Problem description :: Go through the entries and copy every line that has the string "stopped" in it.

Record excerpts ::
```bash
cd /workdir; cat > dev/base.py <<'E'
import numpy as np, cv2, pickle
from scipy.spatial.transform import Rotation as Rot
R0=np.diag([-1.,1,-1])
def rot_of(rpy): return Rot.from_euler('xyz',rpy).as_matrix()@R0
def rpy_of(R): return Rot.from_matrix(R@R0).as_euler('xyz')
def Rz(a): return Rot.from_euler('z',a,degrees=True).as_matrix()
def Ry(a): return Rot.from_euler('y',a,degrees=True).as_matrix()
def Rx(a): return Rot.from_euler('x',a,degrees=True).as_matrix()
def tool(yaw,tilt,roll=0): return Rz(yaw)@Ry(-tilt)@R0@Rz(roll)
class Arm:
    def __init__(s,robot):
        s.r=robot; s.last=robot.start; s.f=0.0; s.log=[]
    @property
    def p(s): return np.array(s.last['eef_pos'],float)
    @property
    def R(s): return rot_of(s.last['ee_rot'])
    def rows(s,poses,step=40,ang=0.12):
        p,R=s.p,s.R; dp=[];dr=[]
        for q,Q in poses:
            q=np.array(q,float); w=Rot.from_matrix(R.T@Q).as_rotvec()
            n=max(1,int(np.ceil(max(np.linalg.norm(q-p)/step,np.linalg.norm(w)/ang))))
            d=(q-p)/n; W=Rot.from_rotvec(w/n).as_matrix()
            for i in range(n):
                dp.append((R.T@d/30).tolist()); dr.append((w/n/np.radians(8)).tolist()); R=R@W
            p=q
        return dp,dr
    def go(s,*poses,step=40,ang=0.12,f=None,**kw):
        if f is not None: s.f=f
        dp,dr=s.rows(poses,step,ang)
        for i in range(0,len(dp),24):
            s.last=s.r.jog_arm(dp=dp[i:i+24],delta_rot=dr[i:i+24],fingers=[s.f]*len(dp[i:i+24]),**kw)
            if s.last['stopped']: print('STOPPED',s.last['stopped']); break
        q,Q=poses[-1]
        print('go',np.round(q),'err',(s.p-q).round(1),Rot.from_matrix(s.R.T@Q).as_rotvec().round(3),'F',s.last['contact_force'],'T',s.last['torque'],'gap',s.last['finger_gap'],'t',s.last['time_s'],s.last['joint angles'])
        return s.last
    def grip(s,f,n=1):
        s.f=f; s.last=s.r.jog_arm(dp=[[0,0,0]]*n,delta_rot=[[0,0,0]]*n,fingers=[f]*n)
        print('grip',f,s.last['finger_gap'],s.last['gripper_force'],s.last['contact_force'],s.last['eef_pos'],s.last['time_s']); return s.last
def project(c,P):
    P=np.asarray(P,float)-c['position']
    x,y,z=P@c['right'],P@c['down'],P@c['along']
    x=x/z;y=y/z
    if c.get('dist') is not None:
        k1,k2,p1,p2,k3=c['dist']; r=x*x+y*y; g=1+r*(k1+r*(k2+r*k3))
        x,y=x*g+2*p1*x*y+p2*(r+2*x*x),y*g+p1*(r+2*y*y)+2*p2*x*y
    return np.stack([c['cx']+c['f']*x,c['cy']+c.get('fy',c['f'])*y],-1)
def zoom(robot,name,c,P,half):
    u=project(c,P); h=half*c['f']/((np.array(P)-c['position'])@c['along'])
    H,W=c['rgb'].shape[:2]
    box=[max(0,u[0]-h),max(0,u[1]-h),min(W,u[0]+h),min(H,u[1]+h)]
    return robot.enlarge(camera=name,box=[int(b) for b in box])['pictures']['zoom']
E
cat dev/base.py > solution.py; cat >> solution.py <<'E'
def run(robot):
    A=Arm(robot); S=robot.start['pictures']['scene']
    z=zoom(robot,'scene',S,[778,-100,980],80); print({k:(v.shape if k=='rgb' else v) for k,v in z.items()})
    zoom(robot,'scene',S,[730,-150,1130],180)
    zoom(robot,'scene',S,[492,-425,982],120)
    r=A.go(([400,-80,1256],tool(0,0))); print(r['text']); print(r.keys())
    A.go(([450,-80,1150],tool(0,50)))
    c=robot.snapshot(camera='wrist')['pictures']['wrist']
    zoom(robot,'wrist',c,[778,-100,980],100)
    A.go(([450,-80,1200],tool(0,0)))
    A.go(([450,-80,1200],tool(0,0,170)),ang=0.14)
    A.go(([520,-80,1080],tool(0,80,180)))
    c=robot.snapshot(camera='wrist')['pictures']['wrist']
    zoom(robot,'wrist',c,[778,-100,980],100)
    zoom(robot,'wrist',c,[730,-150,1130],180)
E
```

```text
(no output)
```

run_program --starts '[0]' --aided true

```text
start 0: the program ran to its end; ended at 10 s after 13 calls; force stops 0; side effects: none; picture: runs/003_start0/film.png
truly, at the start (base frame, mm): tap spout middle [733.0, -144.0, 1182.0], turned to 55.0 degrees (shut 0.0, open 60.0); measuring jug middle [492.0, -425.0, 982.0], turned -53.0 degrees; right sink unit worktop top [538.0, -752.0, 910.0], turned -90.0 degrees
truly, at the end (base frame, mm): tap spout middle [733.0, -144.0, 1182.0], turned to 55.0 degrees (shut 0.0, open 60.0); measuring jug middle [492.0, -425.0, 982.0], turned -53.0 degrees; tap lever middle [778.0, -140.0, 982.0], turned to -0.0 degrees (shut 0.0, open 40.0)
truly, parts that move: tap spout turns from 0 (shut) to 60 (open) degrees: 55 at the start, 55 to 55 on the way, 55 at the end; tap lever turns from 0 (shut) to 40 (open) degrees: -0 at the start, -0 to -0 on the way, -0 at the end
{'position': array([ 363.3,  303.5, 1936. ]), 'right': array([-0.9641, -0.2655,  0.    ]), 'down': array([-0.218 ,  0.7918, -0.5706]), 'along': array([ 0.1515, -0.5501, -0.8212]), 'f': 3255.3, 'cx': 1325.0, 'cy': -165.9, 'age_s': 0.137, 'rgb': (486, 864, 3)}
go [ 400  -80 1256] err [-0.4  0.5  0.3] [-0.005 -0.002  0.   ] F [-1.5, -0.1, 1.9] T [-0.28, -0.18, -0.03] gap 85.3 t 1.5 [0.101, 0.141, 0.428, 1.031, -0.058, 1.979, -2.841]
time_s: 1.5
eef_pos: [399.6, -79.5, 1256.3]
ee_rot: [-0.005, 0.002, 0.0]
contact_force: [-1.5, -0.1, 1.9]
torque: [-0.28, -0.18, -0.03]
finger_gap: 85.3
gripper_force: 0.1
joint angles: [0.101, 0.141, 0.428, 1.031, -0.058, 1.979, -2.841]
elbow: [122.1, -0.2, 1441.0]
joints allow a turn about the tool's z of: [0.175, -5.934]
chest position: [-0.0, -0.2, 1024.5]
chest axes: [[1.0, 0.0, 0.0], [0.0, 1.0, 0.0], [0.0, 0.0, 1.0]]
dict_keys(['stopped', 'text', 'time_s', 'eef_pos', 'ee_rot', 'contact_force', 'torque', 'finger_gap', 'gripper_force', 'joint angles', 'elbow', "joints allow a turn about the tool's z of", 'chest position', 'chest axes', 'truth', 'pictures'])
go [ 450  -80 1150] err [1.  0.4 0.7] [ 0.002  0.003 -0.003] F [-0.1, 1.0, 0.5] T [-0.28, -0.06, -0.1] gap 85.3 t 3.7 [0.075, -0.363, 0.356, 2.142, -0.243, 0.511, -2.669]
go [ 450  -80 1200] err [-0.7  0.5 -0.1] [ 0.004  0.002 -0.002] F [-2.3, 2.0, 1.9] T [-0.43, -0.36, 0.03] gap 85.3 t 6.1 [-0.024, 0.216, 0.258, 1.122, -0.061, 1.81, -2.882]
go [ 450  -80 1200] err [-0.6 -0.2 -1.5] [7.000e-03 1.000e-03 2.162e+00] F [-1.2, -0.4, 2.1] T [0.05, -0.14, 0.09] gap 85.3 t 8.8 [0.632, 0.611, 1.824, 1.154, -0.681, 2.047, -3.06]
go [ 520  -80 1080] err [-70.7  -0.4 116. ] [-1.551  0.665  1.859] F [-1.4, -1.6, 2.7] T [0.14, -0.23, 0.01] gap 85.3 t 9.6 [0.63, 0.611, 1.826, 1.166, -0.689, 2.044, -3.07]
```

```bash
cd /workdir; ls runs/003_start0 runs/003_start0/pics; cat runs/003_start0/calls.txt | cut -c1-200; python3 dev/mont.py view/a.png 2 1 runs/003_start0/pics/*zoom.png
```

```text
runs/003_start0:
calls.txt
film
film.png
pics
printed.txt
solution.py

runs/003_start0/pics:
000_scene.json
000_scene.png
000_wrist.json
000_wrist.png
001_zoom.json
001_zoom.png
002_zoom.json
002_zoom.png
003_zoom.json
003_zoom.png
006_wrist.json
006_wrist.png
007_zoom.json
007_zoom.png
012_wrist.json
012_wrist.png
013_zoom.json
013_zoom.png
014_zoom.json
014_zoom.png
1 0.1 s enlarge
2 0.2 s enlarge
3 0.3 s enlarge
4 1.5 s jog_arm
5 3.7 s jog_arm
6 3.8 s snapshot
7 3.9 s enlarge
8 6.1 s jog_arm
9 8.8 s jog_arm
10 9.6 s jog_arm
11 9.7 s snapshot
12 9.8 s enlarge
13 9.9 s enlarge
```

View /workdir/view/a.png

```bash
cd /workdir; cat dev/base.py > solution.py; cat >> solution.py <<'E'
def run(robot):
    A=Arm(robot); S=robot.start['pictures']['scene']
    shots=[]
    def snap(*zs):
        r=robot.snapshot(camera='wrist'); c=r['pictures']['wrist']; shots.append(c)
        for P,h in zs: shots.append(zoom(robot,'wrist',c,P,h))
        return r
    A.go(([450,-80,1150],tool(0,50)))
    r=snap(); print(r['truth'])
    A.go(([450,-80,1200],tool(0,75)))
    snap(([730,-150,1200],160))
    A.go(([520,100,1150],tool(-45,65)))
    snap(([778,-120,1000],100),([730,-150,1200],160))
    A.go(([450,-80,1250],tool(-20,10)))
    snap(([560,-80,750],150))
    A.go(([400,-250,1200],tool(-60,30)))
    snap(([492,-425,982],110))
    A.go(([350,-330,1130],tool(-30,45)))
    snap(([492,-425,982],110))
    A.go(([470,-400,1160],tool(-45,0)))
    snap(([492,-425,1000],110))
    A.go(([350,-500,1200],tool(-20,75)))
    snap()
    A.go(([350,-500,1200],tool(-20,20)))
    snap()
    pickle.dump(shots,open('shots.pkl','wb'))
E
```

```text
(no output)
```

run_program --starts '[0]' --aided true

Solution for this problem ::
            if s.last['stopped']: print('STOPPED',s.last['stopped']); break
dict_keys(['stopped', 'text', 'time_s', 'eef_pos', 'ee_rot', 'contact_force', 'torque', 'finger_gap', 'gripper_force', 'joint angles', 'elbow', "joints allow a turn about the tool's z of", 'chest position', 'chest axes', 'truth', 'pictures'])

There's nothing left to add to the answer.